Some tentative conclusions

Three practical proposals

  1. In every discussion of strategy, include a futures advocate whose task it is to stand 10 years out and raise hard questions.
  2. In every discussion of strategy, include outlier opinion from today. As far out as you can find. All articulate voices. Seriously. In 1. and 2., protect that person with the authority of the Board Chair/Head of State. Indefinitely.
  3. Work with your team, not once but repeatedly, on what the E-word means. Exponential. It has become the most important word in the vocabulary. At every strategy meeting begin with a discussion/reflection/meditation on what are its implications for your business. Every.

 

Major newspapers have lately appointed “Public Editors” to speak from the outside and act as ombudsmen. How about every company, department of state, NGO, appointing a Public Discussant, whose task it is – at the most senior level – to raised the hard long-term issues, and ensure that groupthink is shot at if not down?

 

The issue is not, let it be said, about technology. Technologies become the vehicle for and catalyst of dramatic change. Change is the point. Change and the fact that we cannot prepare for it by being good at the things we used to be good at, in the way in which we used to be good at them. Exponential change operates at a visceral level. Take a look at what has happened and is happening to newspapers, and to book publishing. That’s the impact of exponential change. Its effects will be felt in every area of the economy and most areas of social and political life. Those effects have only begun to engage.

 

Let’s suggest Three Draft Laws of Exponential Change

  1. We are required to make faster and more far-reaching decisions; all the time. Alvin Toffler’s famous book Future Shock, published a generation ago, essentially made this argument though long before its implications were as dramatic as they are today.
  2. Each year is shorter than the last. At the International Content Summit last year I suggested that organizations revamp their schedule to gather sooner each time they met. The year is shortening.
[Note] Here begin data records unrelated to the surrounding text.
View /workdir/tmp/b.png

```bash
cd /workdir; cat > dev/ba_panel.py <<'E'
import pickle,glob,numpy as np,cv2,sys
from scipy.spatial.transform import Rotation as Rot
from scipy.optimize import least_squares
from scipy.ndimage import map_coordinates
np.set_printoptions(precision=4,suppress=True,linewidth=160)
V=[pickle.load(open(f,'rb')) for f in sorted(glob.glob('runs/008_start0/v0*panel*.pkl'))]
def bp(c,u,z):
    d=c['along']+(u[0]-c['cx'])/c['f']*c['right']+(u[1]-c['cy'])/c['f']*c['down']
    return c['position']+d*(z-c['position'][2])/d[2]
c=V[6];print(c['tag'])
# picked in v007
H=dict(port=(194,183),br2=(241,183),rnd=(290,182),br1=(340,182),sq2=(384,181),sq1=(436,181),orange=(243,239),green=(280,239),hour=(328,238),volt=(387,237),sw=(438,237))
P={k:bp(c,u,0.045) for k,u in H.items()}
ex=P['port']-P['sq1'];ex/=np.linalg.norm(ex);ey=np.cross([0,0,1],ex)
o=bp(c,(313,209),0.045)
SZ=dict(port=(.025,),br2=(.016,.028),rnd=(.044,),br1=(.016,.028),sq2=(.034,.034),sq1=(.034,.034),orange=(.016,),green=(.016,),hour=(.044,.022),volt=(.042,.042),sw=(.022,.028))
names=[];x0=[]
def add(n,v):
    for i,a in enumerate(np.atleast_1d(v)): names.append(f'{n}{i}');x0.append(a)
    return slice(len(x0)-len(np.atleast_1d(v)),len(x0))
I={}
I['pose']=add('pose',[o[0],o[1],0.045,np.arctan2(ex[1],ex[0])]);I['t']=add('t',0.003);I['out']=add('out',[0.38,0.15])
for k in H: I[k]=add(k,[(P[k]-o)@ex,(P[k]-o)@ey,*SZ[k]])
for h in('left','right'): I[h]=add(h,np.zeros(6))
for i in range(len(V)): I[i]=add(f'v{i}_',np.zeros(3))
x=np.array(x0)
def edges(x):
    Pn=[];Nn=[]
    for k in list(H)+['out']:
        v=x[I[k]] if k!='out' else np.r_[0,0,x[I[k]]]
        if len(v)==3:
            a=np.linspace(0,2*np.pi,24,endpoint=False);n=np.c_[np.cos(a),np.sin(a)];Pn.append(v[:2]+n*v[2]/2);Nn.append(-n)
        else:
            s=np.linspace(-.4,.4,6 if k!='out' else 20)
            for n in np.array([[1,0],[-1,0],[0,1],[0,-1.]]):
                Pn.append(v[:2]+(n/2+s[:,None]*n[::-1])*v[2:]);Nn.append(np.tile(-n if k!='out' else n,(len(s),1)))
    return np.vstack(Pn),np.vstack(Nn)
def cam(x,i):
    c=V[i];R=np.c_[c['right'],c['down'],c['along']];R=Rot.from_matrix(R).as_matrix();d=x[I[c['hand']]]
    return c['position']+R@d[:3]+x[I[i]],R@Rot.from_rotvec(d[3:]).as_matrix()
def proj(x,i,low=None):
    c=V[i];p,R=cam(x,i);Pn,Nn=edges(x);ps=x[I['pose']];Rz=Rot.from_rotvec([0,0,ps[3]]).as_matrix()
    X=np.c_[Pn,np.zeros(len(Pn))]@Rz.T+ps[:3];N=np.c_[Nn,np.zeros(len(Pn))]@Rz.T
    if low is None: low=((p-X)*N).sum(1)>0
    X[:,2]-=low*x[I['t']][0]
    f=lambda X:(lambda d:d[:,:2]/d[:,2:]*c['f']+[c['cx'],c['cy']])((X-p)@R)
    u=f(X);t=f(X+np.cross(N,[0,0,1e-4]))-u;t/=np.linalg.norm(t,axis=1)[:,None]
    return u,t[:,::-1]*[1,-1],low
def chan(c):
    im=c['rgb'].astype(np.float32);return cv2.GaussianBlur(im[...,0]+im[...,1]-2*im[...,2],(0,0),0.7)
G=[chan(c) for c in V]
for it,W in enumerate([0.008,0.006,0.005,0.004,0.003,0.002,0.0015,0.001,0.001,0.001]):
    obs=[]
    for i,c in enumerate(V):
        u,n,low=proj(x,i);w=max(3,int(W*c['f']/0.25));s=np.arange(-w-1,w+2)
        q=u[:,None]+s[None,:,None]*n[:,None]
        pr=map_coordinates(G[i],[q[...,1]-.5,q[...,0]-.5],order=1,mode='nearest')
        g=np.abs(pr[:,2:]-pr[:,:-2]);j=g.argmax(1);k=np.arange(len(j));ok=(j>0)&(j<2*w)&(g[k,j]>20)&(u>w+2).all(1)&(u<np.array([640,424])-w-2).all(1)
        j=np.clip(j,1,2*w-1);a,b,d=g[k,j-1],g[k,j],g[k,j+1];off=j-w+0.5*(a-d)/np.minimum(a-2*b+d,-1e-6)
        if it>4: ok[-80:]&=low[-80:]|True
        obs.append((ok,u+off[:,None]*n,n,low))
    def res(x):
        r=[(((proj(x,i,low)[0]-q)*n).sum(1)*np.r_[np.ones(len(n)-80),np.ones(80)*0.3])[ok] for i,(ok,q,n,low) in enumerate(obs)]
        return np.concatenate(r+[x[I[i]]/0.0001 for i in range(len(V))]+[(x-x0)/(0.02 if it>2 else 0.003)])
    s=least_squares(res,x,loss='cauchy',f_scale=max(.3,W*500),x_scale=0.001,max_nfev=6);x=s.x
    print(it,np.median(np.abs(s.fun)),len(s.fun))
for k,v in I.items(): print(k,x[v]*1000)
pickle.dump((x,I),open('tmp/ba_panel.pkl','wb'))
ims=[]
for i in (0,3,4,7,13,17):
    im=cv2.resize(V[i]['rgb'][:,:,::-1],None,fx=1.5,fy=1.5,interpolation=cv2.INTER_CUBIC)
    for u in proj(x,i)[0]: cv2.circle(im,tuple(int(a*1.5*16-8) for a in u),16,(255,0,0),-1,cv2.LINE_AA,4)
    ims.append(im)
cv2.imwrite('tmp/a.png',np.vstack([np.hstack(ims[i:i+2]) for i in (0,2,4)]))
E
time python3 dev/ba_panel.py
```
Time to add a touch of geometric progression to the Gregorian calendar?
  3. Competitive advantage lies with companies, nations, and individuals who are nimble, flexible, and integrated.

 

So as we value Facebook, anticipate space policy, reflect on issues of global risk, and prepare in the United States for a presidential election – and as in our companies and organizations we work through our own plans for strategy and tomorrow – this is the way we shall need to go. In a context in which the only issue from the future deeply concerning this nation, the deficit, is an issue from the past; and in which recent  research revealed only a tiny handful of CIOs from our major companies personally engaged in social media; the only way would seem to be up. Let’s go.

 

The Future and Us and Kurzweil

Ray Kurzweil at Stanford Singularity Summit.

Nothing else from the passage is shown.